The tragic drowning of a four-year-old boy on Halloween night features on the front pages of Friday’s papers.
The Belfast Telegraph reports that Jack Irvine, from Crumlin, died after drowning in a fish pond.
The boy’s father, Eddie, said his son “was only gone for a moment” during family Halloween celebrations, it reports.
The Irish News calls the boy’s death a drowning accident and carries tributes to “a wee angel”, whose funeral will take place later on Friday.
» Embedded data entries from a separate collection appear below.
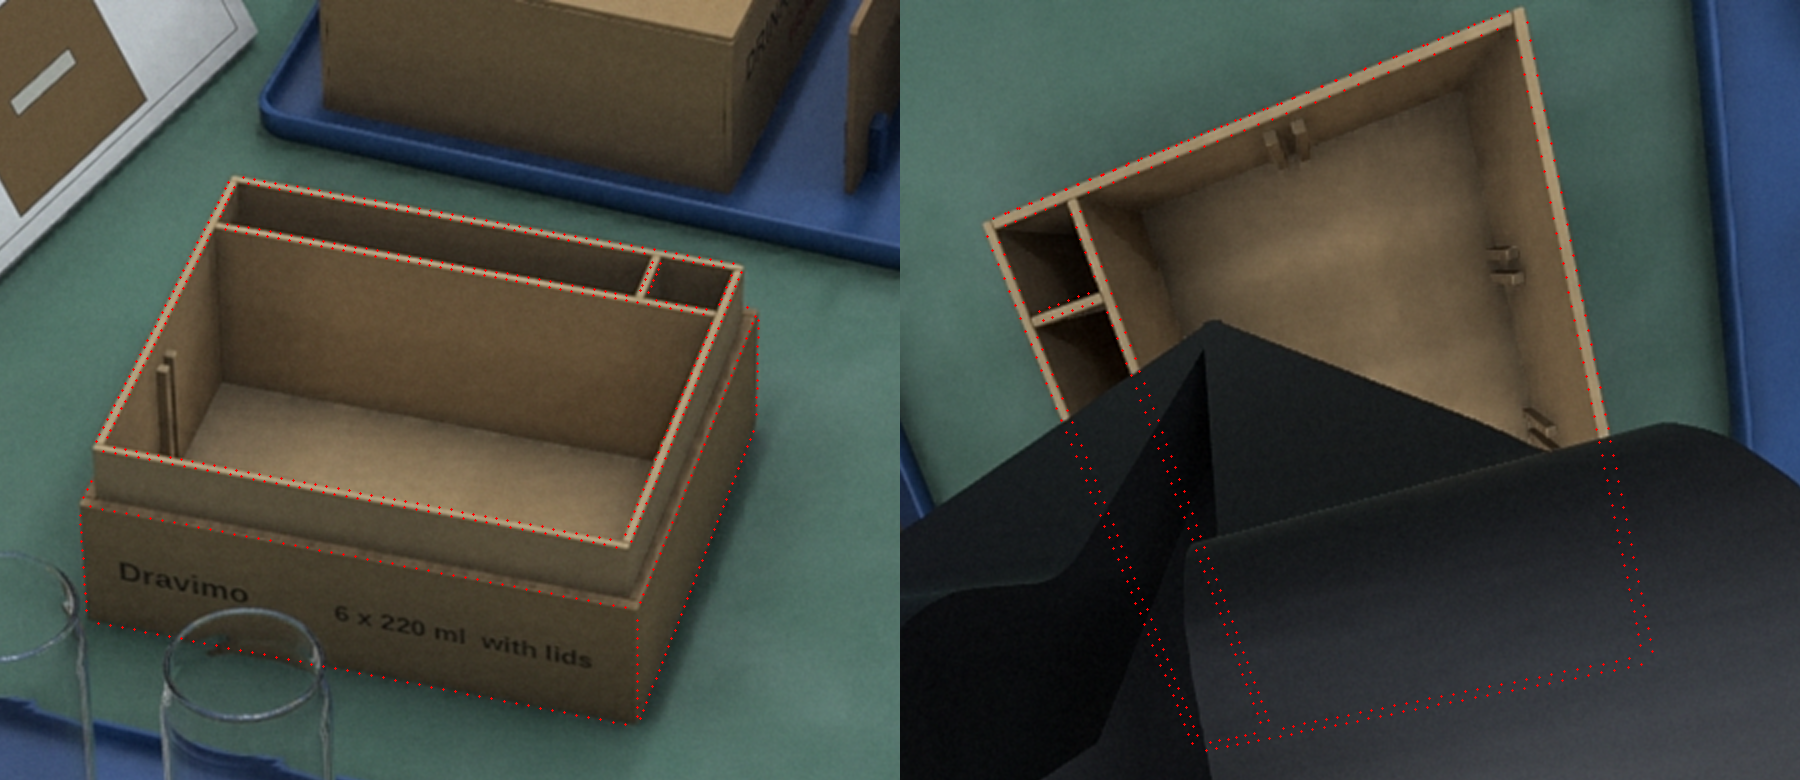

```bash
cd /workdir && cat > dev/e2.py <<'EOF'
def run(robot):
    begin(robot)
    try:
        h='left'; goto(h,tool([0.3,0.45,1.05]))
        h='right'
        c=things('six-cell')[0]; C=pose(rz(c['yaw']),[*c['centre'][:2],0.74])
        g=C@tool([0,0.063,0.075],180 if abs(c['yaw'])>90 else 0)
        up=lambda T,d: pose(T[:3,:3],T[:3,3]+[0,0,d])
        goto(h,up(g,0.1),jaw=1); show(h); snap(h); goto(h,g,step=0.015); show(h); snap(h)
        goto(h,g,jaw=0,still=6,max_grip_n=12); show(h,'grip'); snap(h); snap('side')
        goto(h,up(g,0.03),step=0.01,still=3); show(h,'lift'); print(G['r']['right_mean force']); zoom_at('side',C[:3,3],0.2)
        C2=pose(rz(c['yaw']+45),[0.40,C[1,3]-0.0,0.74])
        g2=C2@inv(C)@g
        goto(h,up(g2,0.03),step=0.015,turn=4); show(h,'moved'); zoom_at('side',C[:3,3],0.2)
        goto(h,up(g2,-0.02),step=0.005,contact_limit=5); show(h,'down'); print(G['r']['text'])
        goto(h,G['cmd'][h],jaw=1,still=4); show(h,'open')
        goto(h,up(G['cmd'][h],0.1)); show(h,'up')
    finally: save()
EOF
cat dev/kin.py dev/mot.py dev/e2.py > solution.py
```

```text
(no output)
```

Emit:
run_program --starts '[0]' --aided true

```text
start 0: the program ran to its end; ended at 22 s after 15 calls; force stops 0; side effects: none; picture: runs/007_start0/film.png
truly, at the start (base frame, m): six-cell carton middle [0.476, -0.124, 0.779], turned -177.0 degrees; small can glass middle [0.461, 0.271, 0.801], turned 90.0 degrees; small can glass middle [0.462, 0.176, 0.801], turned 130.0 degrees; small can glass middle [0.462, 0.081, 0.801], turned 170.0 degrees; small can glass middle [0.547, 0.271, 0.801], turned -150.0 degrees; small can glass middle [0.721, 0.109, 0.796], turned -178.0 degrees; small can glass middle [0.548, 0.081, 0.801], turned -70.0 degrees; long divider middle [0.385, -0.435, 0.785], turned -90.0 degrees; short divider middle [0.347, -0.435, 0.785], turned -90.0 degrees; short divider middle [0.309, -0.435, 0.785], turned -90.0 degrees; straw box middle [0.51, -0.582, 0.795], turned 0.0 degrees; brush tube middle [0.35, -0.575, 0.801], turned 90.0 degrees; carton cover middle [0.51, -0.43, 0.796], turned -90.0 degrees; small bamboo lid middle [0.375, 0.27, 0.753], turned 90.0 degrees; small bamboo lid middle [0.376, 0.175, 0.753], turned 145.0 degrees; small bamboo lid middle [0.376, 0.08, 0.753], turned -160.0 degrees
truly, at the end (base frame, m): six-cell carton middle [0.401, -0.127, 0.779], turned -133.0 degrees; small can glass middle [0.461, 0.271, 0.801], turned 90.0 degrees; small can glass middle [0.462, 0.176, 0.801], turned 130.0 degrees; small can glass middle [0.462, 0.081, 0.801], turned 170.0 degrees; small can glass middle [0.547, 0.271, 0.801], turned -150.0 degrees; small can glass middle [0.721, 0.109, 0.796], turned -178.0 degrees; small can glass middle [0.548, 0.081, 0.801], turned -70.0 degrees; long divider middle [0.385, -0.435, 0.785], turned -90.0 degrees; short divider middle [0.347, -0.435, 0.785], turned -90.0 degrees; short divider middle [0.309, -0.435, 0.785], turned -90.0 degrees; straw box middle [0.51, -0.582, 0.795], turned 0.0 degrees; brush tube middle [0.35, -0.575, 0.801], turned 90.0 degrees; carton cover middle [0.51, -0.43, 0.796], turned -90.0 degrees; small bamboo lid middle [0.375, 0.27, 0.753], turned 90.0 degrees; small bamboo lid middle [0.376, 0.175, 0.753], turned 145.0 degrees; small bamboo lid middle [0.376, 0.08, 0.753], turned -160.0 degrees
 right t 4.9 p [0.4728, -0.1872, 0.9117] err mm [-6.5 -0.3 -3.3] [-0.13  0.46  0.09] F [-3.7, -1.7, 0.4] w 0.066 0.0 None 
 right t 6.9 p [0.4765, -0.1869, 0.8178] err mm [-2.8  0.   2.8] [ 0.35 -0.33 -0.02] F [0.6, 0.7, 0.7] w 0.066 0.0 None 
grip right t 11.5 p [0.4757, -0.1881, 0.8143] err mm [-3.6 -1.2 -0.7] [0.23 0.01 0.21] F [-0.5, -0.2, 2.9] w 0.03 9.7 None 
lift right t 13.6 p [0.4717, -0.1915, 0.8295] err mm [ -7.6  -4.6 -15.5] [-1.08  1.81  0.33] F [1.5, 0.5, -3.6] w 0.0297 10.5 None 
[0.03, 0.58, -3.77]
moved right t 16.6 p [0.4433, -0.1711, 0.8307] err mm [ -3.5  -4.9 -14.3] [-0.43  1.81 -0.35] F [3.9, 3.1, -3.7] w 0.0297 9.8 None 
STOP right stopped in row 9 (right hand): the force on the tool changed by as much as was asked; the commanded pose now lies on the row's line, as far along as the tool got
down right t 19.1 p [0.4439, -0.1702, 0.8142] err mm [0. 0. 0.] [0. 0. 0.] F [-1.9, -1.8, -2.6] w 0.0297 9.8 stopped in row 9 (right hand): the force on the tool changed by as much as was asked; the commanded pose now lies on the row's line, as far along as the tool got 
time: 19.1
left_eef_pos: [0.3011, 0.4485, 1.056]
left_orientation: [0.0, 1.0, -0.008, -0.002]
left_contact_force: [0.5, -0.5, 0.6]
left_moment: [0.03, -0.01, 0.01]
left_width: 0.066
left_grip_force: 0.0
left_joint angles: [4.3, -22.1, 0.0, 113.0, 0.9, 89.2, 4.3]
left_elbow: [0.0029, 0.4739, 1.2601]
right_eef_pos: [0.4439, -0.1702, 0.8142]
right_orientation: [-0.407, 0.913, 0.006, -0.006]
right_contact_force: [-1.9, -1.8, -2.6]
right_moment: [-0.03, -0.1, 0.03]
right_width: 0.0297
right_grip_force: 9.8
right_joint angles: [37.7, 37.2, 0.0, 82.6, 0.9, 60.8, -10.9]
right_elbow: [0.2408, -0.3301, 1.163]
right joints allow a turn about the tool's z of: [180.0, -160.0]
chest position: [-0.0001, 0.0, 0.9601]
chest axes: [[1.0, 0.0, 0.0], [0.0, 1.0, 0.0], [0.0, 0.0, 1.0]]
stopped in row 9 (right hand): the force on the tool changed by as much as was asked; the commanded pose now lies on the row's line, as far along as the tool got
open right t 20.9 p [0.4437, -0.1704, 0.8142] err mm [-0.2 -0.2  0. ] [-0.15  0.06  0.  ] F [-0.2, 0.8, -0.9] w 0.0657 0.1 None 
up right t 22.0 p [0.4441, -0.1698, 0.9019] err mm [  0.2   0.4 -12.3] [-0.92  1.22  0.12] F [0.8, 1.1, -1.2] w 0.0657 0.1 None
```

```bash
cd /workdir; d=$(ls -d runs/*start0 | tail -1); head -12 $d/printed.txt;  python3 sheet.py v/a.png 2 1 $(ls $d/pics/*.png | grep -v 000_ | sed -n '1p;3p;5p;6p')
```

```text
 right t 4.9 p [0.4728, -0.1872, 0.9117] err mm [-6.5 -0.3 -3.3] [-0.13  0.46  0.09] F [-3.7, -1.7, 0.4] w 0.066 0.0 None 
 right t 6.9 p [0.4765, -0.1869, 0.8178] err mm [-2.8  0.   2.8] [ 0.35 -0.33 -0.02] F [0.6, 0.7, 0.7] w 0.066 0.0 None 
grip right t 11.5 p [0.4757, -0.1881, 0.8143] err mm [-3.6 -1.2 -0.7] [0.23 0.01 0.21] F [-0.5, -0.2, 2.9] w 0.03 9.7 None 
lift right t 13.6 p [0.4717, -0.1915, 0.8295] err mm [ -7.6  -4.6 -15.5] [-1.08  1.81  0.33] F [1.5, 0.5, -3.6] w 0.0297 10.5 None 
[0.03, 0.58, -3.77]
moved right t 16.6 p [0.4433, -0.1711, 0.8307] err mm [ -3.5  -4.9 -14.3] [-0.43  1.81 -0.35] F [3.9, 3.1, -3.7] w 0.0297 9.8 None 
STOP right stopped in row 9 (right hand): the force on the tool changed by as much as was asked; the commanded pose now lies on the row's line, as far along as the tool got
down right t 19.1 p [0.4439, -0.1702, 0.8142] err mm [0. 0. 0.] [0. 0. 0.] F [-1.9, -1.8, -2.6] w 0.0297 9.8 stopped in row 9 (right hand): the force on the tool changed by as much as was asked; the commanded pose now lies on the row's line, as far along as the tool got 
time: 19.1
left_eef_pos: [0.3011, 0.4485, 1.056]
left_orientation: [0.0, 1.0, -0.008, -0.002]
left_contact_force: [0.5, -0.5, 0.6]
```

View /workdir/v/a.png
“Direct rule battle” is the front-page headline, with the story reporting that the DUP believe direct rule is very close to becoming a reality.
The paper quotes DUP MP Nigel Dodds as telling colleagues in the House of Commons that politicians “cannot allow the economy or Northern Ireland to drift”.
On a similar theme, the Daily Mirror reports that a government fund set up to help volunteer groups has been axed because of the ongoing Stormont crisis.
The Volunteering Small Grant scheme has ended because “the scheme has not been put in place in the absence of ministers and in light of ongoing financial constraints”, said a Department for Communities spokesperson.
The news was described as “devastating” for volunteer groups.
Inside the Belfast Telegraph, meanwhile, is an exclusive interview with a woman who has spoken for the first time of how she rebuilt her life after becoming the victim of voyeur who filmed her in a bathroom.
Karen Taggart waived her right to anonymity to tell the Belfast Telegraph about the post-traumatic stress disorder she has suffered since her ordeal.
She hopes that by coming forward, she will encourage others to get the help they need.
‘Apologise and listen’
Earlier this week the papers extensively covered the story of Peadar Heffron, a former PSNI-officer who was seriously injured in a car bomb in 2010.
Mr Heffron, who had his leg amputated after the bomb, claimed he had been ostracised by his former GAA club after joining the police force and spoke of his hurt at the organisation.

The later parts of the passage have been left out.